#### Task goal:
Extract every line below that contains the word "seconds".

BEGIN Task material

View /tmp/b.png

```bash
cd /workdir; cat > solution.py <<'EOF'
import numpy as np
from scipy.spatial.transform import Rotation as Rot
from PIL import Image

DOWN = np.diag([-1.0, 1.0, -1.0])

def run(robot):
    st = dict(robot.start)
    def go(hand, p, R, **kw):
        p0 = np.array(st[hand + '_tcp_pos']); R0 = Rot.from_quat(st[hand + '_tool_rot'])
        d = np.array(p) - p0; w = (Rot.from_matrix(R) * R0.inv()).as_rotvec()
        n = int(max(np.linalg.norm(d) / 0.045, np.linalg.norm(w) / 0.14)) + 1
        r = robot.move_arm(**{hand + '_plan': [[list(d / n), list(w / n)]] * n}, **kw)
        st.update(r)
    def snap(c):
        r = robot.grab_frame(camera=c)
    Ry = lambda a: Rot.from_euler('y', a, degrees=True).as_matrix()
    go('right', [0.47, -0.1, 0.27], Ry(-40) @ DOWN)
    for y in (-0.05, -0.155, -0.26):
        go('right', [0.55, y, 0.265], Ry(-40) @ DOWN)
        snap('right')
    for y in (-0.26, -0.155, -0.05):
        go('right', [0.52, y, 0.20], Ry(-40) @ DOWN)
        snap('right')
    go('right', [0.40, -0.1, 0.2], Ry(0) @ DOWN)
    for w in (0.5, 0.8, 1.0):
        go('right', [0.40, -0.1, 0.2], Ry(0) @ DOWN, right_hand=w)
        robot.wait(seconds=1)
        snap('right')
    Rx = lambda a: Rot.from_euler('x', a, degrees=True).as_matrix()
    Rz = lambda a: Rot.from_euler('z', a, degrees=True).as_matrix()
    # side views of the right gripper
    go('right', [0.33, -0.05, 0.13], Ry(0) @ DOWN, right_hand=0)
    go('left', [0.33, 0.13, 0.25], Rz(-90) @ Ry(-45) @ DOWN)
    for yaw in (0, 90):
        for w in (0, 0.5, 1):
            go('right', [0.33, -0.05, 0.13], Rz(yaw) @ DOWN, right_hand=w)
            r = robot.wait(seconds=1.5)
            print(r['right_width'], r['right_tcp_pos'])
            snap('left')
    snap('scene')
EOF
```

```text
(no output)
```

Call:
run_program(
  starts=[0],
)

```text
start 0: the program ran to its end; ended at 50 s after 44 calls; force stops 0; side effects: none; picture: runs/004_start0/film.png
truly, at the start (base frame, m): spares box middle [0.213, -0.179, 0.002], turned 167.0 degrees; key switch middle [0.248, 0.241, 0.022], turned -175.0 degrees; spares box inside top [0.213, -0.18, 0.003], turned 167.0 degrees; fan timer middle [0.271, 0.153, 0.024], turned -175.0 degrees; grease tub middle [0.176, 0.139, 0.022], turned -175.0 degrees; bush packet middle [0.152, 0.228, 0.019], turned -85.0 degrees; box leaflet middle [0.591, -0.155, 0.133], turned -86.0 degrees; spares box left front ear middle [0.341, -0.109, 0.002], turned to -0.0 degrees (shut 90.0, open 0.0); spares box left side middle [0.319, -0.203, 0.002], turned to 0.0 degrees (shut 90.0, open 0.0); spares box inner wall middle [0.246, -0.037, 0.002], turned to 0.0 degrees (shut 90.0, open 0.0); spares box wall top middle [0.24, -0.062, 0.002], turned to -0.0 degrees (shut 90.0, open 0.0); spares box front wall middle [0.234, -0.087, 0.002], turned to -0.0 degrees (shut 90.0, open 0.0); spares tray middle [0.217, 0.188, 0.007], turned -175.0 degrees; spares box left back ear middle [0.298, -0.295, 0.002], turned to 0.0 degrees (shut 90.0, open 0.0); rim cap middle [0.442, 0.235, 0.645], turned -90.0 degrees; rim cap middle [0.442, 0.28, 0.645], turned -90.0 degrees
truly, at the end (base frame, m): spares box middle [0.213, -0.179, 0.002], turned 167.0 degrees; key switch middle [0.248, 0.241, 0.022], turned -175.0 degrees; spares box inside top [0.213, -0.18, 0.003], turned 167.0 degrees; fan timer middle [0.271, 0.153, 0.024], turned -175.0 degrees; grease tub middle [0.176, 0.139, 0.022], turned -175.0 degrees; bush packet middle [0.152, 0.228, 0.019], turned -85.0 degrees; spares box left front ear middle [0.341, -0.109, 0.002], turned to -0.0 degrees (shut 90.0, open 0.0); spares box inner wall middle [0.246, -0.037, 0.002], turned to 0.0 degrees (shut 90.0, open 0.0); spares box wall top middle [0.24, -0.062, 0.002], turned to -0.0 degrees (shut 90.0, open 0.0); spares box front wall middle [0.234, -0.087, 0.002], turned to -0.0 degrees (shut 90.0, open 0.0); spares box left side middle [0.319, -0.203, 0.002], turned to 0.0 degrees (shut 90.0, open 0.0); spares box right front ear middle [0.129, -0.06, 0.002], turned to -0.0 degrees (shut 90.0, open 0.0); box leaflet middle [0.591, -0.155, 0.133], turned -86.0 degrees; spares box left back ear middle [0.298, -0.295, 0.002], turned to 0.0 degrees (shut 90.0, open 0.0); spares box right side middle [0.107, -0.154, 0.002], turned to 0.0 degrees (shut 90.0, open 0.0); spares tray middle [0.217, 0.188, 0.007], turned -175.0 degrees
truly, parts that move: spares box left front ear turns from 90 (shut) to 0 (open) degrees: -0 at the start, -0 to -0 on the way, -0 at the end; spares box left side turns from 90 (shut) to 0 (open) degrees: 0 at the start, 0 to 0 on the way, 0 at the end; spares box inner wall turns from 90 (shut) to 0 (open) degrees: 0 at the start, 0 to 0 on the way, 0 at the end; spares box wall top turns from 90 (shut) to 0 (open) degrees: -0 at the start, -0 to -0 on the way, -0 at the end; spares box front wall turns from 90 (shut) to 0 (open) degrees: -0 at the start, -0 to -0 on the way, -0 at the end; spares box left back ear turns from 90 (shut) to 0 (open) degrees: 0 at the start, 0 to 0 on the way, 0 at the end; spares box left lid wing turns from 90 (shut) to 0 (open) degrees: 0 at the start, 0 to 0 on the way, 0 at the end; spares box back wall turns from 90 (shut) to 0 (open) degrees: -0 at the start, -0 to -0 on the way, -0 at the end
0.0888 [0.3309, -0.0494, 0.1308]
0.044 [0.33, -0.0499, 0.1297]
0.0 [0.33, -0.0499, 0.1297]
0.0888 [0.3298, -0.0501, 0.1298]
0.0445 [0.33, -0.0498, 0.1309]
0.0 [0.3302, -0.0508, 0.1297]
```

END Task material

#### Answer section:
        robot.wait(seconds=1)
            r = robot.wait(seconds=1.5)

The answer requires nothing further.